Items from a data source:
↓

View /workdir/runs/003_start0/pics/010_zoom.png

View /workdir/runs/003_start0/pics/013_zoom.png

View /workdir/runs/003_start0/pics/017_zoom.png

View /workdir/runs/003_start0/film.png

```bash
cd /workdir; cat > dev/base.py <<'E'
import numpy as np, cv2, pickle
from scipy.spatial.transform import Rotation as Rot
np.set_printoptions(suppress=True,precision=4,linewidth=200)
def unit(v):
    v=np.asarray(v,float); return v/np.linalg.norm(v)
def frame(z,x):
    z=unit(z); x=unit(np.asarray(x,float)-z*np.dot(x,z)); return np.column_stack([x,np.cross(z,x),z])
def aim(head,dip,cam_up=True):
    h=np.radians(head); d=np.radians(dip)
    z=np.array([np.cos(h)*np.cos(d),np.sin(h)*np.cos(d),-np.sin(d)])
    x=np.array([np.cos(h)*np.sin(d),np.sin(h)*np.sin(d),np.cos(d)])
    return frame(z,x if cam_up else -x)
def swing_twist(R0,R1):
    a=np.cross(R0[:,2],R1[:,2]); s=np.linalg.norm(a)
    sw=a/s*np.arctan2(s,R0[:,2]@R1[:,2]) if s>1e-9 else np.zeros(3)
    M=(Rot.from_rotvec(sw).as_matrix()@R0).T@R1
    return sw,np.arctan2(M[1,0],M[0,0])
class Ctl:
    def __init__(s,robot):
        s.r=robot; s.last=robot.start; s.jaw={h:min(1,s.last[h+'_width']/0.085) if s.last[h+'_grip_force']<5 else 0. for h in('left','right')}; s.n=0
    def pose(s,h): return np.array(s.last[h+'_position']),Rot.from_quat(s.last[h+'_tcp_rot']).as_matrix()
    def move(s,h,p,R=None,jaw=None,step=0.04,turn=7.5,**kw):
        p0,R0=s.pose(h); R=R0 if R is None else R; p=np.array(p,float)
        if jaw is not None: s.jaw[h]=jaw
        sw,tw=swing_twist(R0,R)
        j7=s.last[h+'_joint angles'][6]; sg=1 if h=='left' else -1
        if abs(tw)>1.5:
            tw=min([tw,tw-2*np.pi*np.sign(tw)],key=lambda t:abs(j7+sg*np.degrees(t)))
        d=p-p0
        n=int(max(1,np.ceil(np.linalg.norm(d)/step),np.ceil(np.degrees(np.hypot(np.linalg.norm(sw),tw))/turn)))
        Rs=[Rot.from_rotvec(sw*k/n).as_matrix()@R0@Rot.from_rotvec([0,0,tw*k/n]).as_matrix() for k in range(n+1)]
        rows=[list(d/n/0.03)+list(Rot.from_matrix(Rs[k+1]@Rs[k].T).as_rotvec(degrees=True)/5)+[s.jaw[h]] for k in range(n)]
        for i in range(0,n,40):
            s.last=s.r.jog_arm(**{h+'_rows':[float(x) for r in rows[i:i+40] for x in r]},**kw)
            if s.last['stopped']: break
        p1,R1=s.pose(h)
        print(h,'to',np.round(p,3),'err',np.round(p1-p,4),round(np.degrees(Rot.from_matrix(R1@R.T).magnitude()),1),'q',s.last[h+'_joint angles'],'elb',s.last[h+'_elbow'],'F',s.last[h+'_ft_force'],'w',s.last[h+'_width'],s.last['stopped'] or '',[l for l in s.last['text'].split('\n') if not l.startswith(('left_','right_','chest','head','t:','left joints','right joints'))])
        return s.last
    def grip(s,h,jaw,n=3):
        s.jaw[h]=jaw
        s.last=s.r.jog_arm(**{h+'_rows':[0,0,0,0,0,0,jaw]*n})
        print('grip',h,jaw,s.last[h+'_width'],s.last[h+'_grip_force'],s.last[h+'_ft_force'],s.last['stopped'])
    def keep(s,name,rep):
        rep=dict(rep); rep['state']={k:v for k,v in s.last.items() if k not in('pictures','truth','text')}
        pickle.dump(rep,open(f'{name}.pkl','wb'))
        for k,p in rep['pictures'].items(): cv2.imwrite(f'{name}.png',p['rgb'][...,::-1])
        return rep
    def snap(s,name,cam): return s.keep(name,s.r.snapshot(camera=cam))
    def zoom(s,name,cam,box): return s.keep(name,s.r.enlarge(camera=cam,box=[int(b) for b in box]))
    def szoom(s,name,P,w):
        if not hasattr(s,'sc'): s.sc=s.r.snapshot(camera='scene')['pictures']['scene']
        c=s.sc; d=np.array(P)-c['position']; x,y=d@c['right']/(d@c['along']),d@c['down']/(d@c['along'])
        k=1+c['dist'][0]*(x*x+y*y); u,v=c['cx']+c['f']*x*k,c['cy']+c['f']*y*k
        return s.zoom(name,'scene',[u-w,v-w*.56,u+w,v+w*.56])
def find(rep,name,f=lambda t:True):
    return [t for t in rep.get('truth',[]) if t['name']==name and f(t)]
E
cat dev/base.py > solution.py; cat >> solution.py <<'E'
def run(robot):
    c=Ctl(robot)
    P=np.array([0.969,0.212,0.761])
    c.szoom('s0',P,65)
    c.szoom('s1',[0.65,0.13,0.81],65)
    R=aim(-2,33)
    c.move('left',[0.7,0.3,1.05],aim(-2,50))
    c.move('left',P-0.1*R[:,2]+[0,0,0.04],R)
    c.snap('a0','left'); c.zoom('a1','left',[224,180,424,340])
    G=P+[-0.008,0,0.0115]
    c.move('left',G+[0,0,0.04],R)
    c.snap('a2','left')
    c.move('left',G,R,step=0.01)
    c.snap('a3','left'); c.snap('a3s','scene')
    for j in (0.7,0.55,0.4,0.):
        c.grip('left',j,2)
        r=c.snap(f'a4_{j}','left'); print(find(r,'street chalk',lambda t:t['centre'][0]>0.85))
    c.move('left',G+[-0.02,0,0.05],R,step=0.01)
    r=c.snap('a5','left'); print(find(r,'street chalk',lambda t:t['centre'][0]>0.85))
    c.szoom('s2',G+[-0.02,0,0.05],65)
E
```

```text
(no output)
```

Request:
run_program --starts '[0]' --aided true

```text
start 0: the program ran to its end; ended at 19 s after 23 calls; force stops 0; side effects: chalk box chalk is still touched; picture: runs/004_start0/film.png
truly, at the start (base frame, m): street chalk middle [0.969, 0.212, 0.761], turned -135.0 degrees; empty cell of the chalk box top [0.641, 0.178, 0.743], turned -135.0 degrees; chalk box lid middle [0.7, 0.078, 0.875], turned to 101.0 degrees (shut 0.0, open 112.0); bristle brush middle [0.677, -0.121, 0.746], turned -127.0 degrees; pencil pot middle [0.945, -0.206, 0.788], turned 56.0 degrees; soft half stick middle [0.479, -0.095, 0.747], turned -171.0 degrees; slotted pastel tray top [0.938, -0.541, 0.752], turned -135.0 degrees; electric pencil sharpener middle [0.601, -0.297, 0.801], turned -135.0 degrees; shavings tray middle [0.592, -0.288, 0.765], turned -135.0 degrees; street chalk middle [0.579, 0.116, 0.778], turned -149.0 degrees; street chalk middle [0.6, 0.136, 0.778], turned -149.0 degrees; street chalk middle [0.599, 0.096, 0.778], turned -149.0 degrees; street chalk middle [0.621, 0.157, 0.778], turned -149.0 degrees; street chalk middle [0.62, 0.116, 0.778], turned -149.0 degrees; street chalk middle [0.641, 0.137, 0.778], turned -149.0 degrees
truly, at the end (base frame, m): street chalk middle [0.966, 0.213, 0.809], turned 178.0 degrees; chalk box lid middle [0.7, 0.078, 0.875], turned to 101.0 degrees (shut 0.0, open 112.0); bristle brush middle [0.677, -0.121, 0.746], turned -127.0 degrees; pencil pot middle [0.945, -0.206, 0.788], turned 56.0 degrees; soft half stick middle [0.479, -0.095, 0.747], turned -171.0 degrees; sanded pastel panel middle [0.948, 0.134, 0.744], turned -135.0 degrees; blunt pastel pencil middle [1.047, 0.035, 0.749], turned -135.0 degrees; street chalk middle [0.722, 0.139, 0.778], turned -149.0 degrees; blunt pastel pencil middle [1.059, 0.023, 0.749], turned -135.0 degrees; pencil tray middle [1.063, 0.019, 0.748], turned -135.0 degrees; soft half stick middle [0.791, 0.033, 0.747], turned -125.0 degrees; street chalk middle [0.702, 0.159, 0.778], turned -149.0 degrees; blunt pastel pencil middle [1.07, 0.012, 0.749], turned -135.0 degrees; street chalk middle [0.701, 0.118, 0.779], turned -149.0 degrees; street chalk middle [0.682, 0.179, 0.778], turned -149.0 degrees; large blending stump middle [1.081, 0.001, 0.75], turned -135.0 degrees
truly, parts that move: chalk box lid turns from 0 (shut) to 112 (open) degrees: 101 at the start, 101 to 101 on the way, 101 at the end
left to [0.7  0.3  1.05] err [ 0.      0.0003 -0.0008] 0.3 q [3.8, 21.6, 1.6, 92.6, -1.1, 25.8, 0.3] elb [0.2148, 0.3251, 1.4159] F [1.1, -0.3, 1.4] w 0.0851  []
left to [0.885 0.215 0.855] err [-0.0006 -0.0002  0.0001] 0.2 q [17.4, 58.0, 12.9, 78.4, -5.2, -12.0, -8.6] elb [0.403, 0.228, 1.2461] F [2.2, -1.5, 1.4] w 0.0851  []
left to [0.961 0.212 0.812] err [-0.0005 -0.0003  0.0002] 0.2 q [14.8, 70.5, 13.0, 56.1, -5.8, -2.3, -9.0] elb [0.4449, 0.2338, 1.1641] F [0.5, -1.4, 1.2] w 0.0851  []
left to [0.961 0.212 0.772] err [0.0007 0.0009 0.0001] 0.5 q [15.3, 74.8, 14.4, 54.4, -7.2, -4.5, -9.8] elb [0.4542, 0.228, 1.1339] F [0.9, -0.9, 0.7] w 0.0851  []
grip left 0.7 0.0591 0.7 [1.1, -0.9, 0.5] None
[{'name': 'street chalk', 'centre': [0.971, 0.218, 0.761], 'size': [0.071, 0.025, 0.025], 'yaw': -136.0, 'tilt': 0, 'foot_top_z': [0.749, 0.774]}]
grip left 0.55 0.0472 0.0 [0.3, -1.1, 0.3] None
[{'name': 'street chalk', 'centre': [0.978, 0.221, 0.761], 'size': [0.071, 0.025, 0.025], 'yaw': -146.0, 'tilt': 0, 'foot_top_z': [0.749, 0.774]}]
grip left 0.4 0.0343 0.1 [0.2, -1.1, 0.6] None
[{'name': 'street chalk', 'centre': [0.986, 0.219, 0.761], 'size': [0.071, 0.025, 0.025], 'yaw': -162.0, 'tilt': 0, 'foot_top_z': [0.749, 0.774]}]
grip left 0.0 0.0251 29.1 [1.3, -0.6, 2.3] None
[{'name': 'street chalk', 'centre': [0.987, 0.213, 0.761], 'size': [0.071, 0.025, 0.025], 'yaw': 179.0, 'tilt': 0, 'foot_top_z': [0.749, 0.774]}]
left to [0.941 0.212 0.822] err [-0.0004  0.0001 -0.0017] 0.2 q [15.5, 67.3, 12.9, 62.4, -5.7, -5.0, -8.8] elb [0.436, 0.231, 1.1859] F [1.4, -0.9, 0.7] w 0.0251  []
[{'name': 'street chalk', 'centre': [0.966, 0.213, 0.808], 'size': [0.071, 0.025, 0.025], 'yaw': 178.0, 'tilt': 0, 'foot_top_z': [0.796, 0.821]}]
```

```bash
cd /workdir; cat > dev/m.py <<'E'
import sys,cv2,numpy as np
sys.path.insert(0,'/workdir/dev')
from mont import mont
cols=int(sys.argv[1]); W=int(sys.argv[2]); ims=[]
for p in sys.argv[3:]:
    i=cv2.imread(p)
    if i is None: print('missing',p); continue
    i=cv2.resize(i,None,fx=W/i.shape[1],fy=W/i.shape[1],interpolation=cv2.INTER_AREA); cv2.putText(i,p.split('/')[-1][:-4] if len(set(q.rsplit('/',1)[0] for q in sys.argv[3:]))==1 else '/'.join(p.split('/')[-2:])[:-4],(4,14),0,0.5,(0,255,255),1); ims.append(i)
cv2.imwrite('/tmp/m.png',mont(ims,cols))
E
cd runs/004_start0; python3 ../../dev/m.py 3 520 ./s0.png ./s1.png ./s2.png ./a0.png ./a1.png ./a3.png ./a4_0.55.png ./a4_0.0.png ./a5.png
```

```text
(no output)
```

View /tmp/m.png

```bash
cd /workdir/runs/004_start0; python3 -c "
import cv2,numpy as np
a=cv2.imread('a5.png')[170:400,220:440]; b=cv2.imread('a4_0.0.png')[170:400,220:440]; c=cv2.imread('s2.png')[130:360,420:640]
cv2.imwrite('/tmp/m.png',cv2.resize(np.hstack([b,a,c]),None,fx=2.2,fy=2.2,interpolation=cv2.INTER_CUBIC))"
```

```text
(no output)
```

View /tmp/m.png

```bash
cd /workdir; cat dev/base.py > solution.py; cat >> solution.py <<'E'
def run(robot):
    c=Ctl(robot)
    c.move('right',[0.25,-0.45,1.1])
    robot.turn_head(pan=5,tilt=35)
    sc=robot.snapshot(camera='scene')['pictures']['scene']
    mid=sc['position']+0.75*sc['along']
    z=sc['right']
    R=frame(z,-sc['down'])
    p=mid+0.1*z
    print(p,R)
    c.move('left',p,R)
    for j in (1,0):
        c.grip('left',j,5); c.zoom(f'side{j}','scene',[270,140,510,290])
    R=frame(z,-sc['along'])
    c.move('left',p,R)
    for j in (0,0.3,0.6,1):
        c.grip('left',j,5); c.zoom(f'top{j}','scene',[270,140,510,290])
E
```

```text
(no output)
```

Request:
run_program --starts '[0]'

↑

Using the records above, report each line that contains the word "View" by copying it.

View /workdir/runs/003_start0/pics/010_zoom.png
View /workdir/runs/003_start0/pics/013_zoom.png
View /workdir/runs/003_start0/pics/017_zoom.png
View /workdir/runs/003_start0/film.png
View /tmp/m.png
View /tmp/m.png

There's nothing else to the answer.